書評・小説 『白の闇』 ジョゼ・サラマーゴ


ポルトガル人のノーベル賞作家ジョゼ・サラマーゴの代表作。数年前に、雑誌の特集記事で翻訳家の鴻巣友季子さんが紹介されていて購入したものの、積読になっていた。今年は、コロナの流行をきっかけに、「パンデミック」を扱った文学作品が脚光を浴びている。カミュの『ペスト』が売り上げを伸ばしたのはよく知られているが、ボッカチオの『デカメロン』に、ガルシア=マルケスの『コレラ時代の愛』、マンゾーニの『いいなづけ』、トーマス・マンの『ヴェニスに死す』、ル・クレジオの『隔離の島』など、昔から伝染病によるパンデミックや隔離や差別の悲惨さなどを主題とした文学作品は多い。ある日、突然、「白い闇」に覆われて失明するという謎の伝染病が一国を席巻するというストーリーのこの小説も、一種の「パンデミック文学」として改めて話題になっていたので、手に取ってみた次第。

もうとにかくやたらと気が重くなる小説である。こんなに途中で読むのが嫌になる小説も中々無い、と言えるくらい、とにかく暗い。暗いのは、私たちが白の闇を体感するからではない。「白の病」に襲われた人々の様子は、たった一人、なぜか「白の病」に感染しない主人公の女性が目撃する通り、克明に描かれる。その具体的なシーンがとにかく陰惨極まりない。隔離された施設では、誰もが汚物を垂れ流し、食糧は限られた分量しか運ばれて来られず、見張りの軍人に交渉しようとしただけで射殺される。

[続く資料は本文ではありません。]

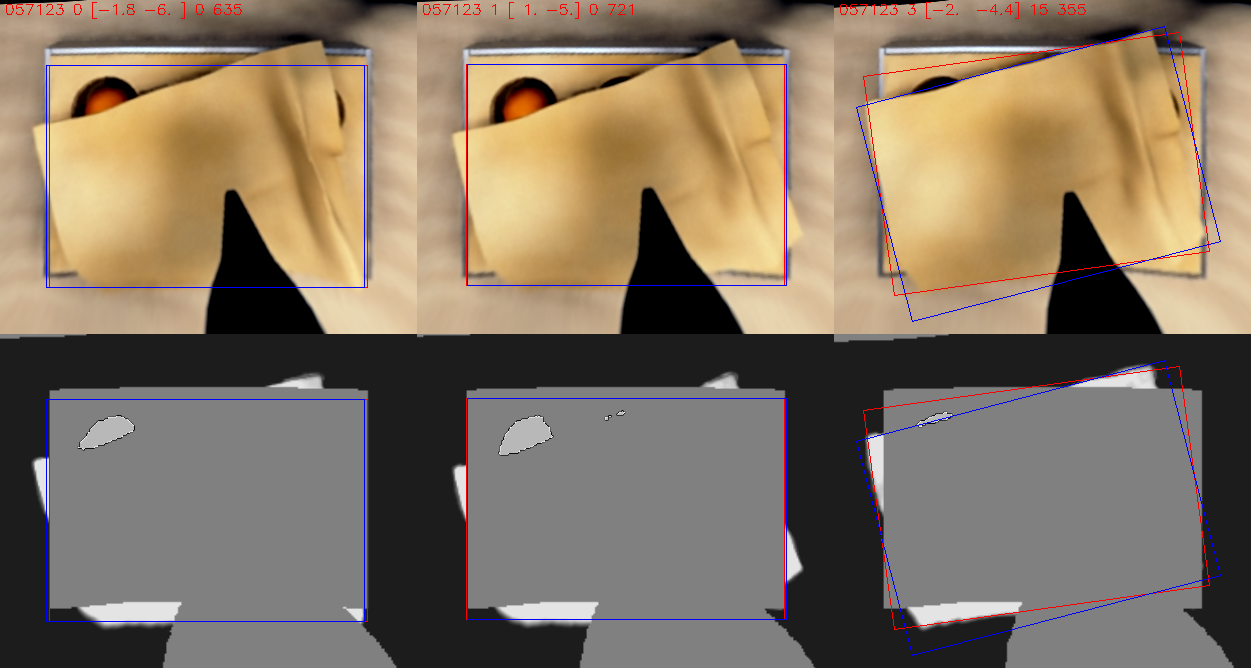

偶然銃を手にした者が食糧を独占し、僅かな食糧と引き換えに、他のグループの女性全員を順番に犯していく。一種の戦争状態となり、火災で建物が焼け落ち、施設から逃れられても、既に街も完全に白の病に侵され、荒廃しきっている。とにかく救いがない。特に排泄や飢餓状態についての描写は具体的で執拗だ。

ジョゼ・サラマーゴがポルトガル語世界初のノーベル文学賞を受賞した際の理由は、「想像、哀れみ、アイロニーを織り込んだ寓話によって我々がとらえにくい現実を描いた」だったという。私はサラマーゴの他の作品は未読だが、この『白の闇』を読むと、この受賞理由になるほど、と思う。この『白の闇』は、まさに寓話というのが相応しい。陰惨なシーンの具体的で詳細な記述に関わらず、この小説ではリアリティは追求されていない。名前をもたない人々、「」のつかない誰に属するか不明瞭な台詞の数々、物語全体が長い長い夢のようだ。コロナをきっかけとして、パンデミックを扱った文学作品の一つとして注目を浴びているものの、この小説からパンデミックの現実的な教訓を引き出すのは難しいいだろう。むしろ、この小説は「パンデミック小説」ではなくて究極的な「ディストピア小説」として位置づけられるべきだろう。

私達にこれだけ悲惨な寓話が必要なのか、というくらい、生理的忌避感が募る物語の果てに待っているもの。主人公が辿り着いた教会の中で、全ての絵画、彫像の人物の目が白い布によって覆われているのを発見するシーンはとりわけ印象的だ。ここには、キリスト教的終末感が漂いながら、そこに宗教的救いはない、なのに一種のカタルシスがある、という、不思議に錯綜した読書体験が味わえる。どこまで行っても陰惨で終わりのない「ブラインドネス」の悪夢の果てに、突然視界が開けるような。そして、主人公の女性が呟く言葉が胸に迫ってくる。

どうしてわたしたちは目が見えなくなったのかしら。わからない。いつかわかる時が来ると思うが。わたしの考えを言ってほしい?言ってくれ。わたしたちは目が見えなくなったんじゃない。わたしたちは目が見えないのよ。目が見えないのに、見ていると?目が見える、目の見えない人びと。でも、見ていない。